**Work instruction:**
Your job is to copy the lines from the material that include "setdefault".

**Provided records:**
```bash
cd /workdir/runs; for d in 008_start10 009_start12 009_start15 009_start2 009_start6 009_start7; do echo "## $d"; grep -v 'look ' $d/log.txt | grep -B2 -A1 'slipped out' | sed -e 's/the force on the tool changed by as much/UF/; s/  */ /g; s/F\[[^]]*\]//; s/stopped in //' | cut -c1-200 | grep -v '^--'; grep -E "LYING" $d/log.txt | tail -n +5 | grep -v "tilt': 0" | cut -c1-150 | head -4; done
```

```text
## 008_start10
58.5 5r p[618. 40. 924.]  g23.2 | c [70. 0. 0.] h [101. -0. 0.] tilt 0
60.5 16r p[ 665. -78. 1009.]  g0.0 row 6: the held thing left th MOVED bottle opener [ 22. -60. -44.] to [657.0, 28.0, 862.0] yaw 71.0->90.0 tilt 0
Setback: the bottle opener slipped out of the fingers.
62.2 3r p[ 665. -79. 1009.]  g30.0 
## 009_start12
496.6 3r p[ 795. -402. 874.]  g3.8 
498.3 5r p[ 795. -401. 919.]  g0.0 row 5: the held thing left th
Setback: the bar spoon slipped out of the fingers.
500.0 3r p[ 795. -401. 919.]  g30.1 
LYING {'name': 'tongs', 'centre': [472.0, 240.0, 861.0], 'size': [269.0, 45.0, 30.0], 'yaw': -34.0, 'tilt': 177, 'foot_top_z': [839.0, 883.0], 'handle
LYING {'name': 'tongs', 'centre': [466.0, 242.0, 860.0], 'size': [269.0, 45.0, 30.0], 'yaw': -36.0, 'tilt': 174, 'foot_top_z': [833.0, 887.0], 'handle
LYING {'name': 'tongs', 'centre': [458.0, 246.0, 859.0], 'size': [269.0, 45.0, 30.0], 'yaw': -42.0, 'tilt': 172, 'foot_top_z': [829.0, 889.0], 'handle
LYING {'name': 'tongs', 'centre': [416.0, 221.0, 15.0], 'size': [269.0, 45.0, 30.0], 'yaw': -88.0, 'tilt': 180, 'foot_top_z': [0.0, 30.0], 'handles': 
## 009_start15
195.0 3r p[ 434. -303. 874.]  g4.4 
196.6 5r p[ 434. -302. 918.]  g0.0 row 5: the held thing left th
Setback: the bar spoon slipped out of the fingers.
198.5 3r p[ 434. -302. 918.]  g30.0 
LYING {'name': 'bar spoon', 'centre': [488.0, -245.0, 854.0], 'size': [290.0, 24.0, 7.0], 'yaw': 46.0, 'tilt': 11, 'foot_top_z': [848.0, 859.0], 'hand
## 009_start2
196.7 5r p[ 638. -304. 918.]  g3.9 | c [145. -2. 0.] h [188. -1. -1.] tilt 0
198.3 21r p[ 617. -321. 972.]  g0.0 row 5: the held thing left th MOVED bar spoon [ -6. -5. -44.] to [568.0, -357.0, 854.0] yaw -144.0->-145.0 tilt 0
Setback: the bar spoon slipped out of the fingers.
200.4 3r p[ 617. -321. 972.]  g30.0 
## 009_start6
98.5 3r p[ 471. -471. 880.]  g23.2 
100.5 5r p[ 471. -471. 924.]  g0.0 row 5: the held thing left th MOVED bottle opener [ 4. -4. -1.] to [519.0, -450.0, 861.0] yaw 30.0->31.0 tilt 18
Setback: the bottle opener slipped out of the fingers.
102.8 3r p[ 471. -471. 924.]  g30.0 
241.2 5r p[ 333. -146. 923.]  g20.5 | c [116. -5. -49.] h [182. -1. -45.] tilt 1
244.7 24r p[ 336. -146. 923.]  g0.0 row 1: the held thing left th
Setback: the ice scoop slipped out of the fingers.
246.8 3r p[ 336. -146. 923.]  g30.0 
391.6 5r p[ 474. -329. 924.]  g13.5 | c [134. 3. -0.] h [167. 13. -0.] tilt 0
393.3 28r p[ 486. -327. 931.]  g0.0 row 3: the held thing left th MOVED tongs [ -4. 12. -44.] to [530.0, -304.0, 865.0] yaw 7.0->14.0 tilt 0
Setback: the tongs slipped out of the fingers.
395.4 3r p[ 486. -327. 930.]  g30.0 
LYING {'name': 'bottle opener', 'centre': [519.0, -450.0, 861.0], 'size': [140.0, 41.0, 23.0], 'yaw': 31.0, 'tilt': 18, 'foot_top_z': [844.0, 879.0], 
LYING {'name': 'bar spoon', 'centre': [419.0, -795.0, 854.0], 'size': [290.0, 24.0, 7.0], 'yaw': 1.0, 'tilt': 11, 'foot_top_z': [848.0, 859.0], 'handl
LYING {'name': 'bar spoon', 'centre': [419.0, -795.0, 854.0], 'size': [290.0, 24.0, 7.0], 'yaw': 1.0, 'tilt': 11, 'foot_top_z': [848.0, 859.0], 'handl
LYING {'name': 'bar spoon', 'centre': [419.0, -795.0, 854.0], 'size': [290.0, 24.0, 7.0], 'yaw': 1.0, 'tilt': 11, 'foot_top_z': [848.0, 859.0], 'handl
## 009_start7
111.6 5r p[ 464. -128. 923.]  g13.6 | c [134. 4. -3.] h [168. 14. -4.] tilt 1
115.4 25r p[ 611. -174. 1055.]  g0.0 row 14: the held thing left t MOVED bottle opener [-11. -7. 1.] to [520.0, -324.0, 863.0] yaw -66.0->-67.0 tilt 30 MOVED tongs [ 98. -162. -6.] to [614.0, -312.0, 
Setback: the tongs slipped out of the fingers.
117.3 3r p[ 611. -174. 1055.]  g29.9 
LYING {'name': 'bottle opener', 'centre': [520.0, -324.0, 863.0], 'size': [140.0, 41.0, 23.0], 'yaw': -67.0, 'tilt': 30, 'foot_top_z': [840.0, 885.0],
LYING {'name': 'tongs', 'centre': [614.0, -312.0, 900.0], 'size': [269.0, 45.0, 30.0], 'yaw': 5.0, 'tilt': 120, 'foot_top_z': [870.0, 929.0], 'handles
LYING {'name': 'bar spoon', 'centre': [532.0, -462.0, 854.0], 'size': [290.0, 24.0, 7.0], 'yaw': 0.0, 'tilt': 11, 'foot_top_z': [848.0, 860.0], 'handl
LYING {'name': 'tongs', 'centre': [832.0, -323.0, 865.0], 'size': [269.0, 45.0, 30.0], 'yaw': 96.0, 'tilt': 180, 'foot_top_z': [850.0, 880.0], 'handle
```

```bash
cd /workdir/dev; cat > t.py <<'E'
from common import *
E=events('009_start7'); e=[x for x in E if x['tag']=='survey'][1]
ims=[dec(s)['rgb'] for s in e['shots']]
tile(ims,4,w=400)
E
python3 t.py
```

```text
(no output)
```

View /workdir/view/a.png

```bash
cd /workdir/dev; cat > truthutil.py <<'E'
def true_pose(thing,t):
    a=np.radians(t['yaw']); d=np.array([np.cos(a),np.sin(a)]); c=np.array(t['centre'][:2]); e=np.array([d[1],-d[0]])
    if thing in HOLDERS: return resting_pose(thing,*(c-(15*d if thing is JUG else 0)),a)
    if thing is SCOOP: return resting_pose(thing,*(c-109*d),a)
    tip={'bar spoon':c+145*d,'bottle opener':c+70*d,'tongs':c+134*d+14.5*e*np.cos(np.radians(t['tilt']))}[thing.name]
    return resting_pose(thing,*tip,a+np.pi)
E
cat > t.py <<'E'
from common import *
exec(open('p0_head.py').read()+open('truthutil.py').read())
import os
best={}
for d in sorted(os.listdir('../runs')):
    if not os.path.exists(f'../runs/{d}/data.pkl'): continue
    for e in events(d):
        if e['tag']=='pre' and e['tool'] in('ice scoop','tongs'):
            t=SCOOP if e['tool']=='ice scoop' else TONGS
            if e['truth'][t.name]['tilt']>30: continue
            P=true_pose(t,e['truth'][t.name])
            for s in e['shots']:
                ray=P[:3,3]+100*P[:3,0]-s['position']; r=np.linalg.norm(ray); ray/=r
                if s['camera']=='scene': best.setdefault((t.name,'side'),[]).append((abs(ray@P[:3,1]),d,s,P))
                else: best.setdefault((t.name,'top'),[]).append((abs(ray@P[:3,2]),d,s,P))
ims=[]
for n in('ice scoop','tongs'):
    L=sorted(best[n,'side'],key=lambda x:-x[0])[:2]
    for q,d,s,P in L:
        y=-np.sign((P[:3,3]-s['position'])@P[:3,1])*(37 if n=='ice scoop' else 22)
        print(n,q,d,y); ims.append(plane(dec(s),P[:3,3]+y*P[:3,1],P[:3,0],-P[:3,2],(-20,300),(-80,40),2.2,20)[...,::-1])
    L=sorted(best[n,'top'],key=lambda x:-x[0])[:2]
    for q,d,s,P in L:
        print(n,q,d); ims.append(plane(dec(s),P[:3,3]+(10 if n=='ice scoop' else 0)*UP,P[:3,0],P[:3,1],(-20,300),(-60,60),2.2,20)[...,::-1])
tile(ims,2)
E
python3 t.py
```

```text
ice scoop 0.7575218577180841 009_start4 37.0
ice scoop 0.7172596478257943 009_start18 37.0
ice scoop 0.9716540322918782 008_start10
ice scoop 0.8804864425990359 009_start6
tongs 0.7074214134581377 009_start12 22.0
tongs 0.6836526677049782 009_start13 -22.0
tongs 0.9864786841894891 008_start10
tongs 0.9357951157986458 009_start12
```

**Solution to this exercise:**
                if s['camera']=='scene': best.setdefault((t.name,'side'),[]).append((abs(ray@P[:3,1]),d,s,P))
                else: best.setdefault((t.name,'top'),[]).append((abs(ray@P[:3,2]),d,s,P))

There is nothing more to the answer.